İkinci hikaye, “Tenzil-i Rütbe”de Tolstoy’un derin insan sevgisi, hem de son derece itici bir Guskov karakteriyle ortaya serilir. Hikayenin dramatik finaline kadar okur, Guskov’a belli bir sempatiyle yaklaşır, zavallılığına rağmen onun bir alçak olmadığını düşünür. Son hikaye, “Toprak Ağasının Sabahı,” yazarının kişisel deneyimlerini yansıtır. Romanın baş karakterş Nehlyudov, belli ki Tolstoy’un kendisidir: hayatını köylülerine, iyiliğe ve erdeme hasretme düşüncesi ve eylemi Tolstoy’a aittir. HY
İş Bankası Kültür Yayınları'ından okudum bu kitabı. İçeriğinde üç değil, beş hikaye mevcut. Tipi, Luzern, Yemelyan ve Davul, Üç Mesel, Üç Soru isimleriyle konu bakımdan birbirlerinden çok farklı, iletmek istediği mesajlar bakımdan ise benzer ana fikirleri içeriyorlar.
İnsan ilişkileri, çıkarlar doğrultusunda topluma yabancılaşma, sınıflaşma, iyi, kötü ve âhlak üzerine yazarın öz görüşlerini kapsıyor her hikaye.
Akıcı ve kısa olmasıyla özellikle odaklanma sorunu yaşayan okurlara tavsiye ederim.
"Yolumuzu kaybettiğimiz konusunda kuşku duymak hâlâ mümkün olsaydı, yanlıştan dönülmesi için verilen tavsiyeye karşı takındığımız tavır, nasıl umutsuzca yolumuzu kaybettiğimizi ve ne büyük bir çaresizlik içinde olduğumuzu gösteren en büyük kanıt olurdu."
"Düşünce, insanin tüm doğruluğu kucaklayamayacak olması bakımından bir yandan yanlıştır. Insan çabalarının ifadesi olması bakımından da öte yandan doğrudur."
"İnsan keşke katı ve kesin bir şekilde yargılamamayı, düşünmemeyi ögrenebilsedi, keşke kendisine yalnızca ebediyen soru olarak kalması için yönetilmiş sorulara cevap vermeseydi. Her türlü düşüncenin hem yanlış hem de doğru olduğunu anlasaydı keşke."

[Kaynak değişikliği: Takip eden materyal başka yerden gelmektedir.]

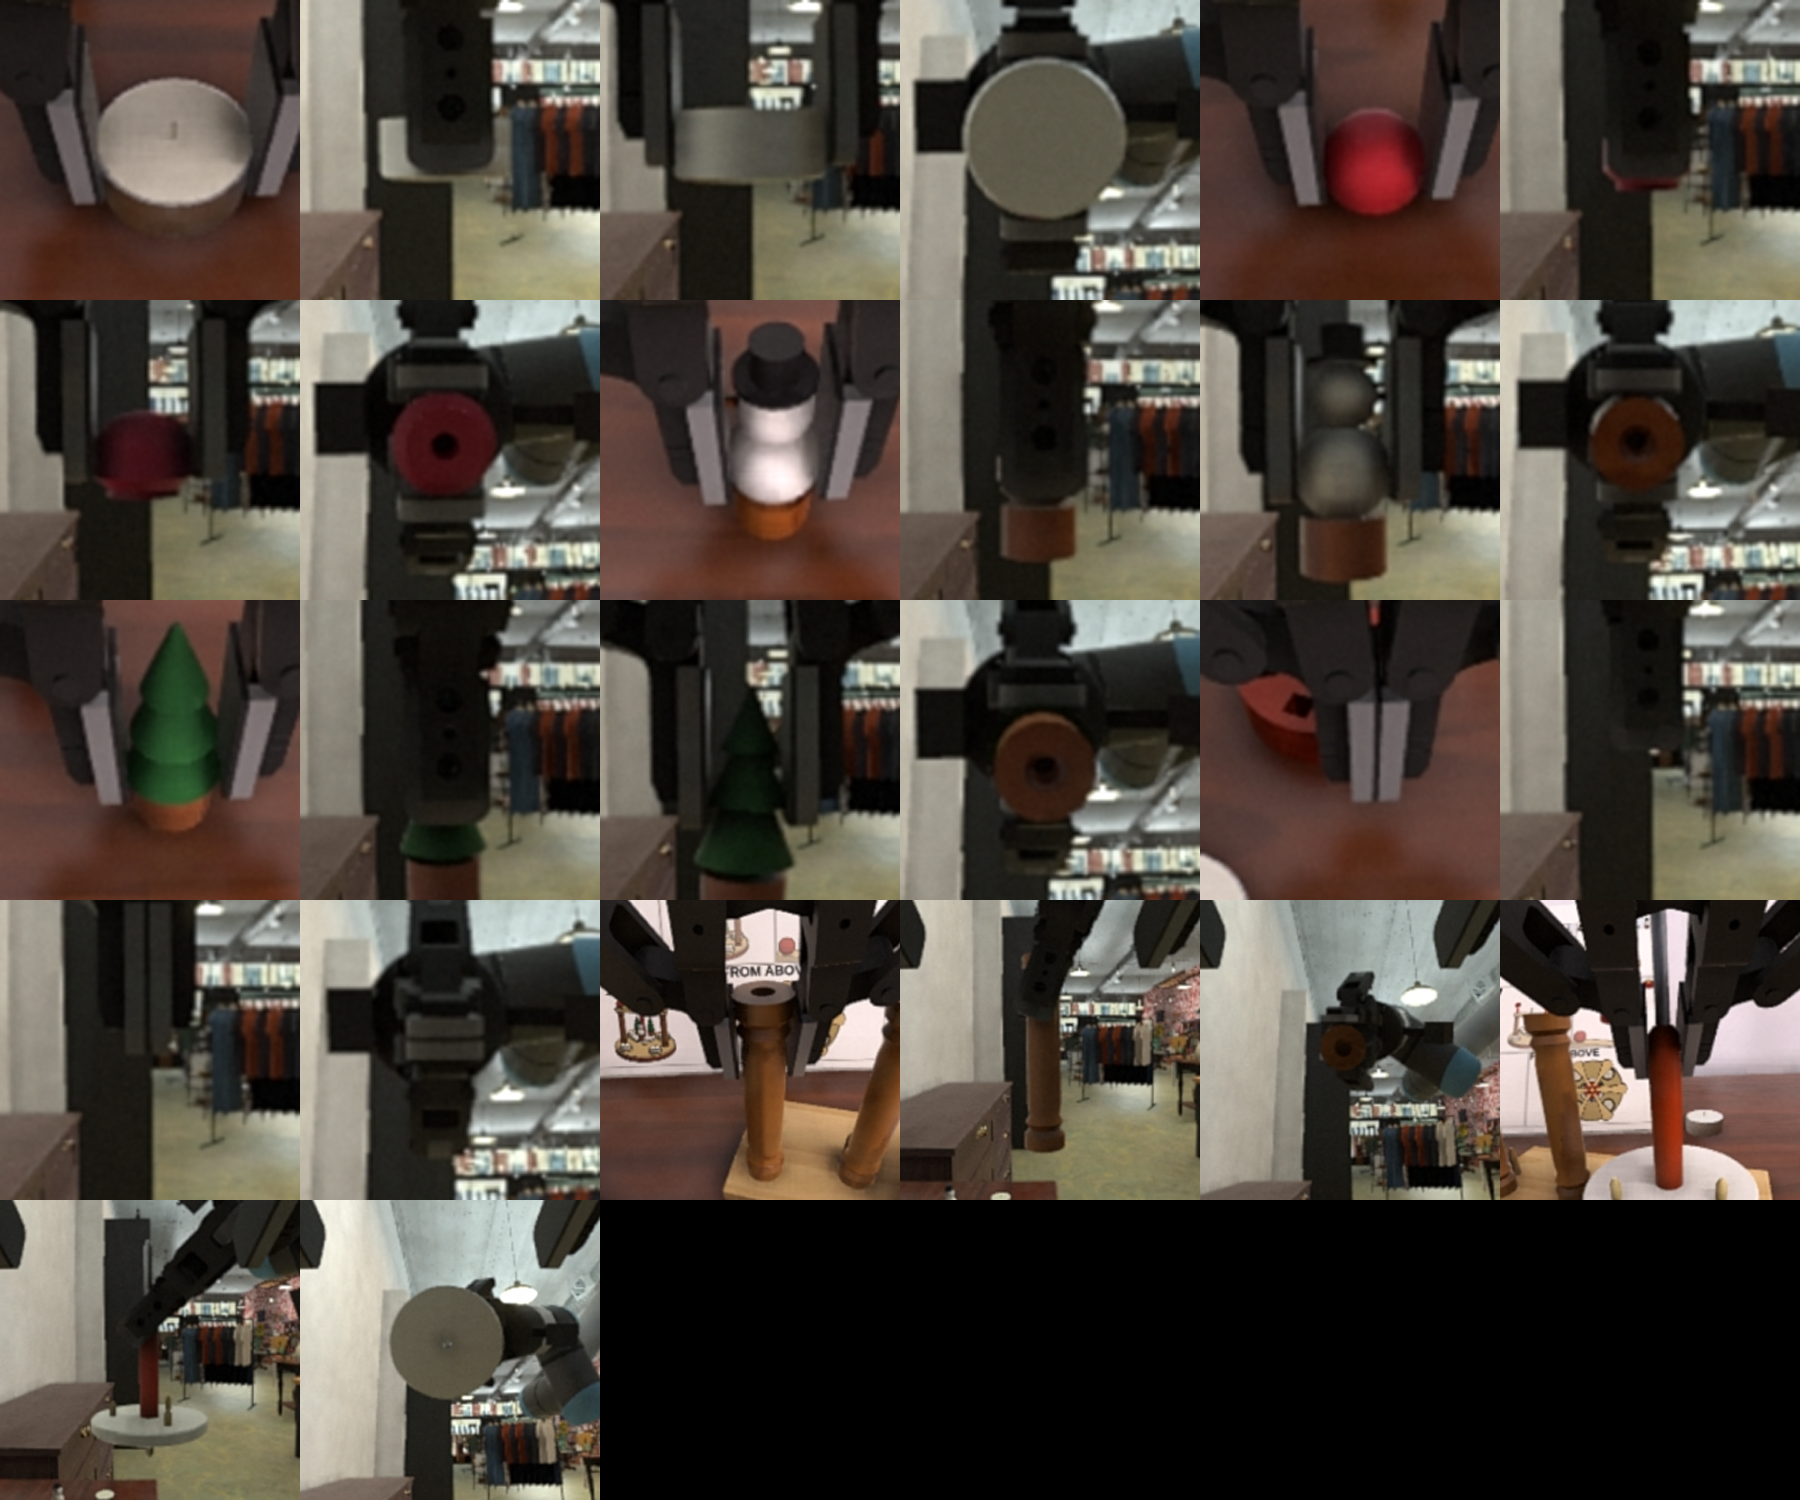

"İyiliği bir yana, kötülüğü diğer yana ayırmak için asırlardır mücadele ediyor, çakışıyor insanlar. Asırlar geçip gidiyor ve tarafsız akıl, iyilik ve kötülük terazisinin hangi tarafına ne koyarsa koysun, terazinin dengesi şaşmıyor."
"Oysa hayat sizi o denli aldatmış ve ahlaksızlaştırmış ki, sevdiğiniz tek şeyle alay ediyorsunuz ve nefret ettiğiniz, sizi mutsuz eden şeyi arıyorsunuz."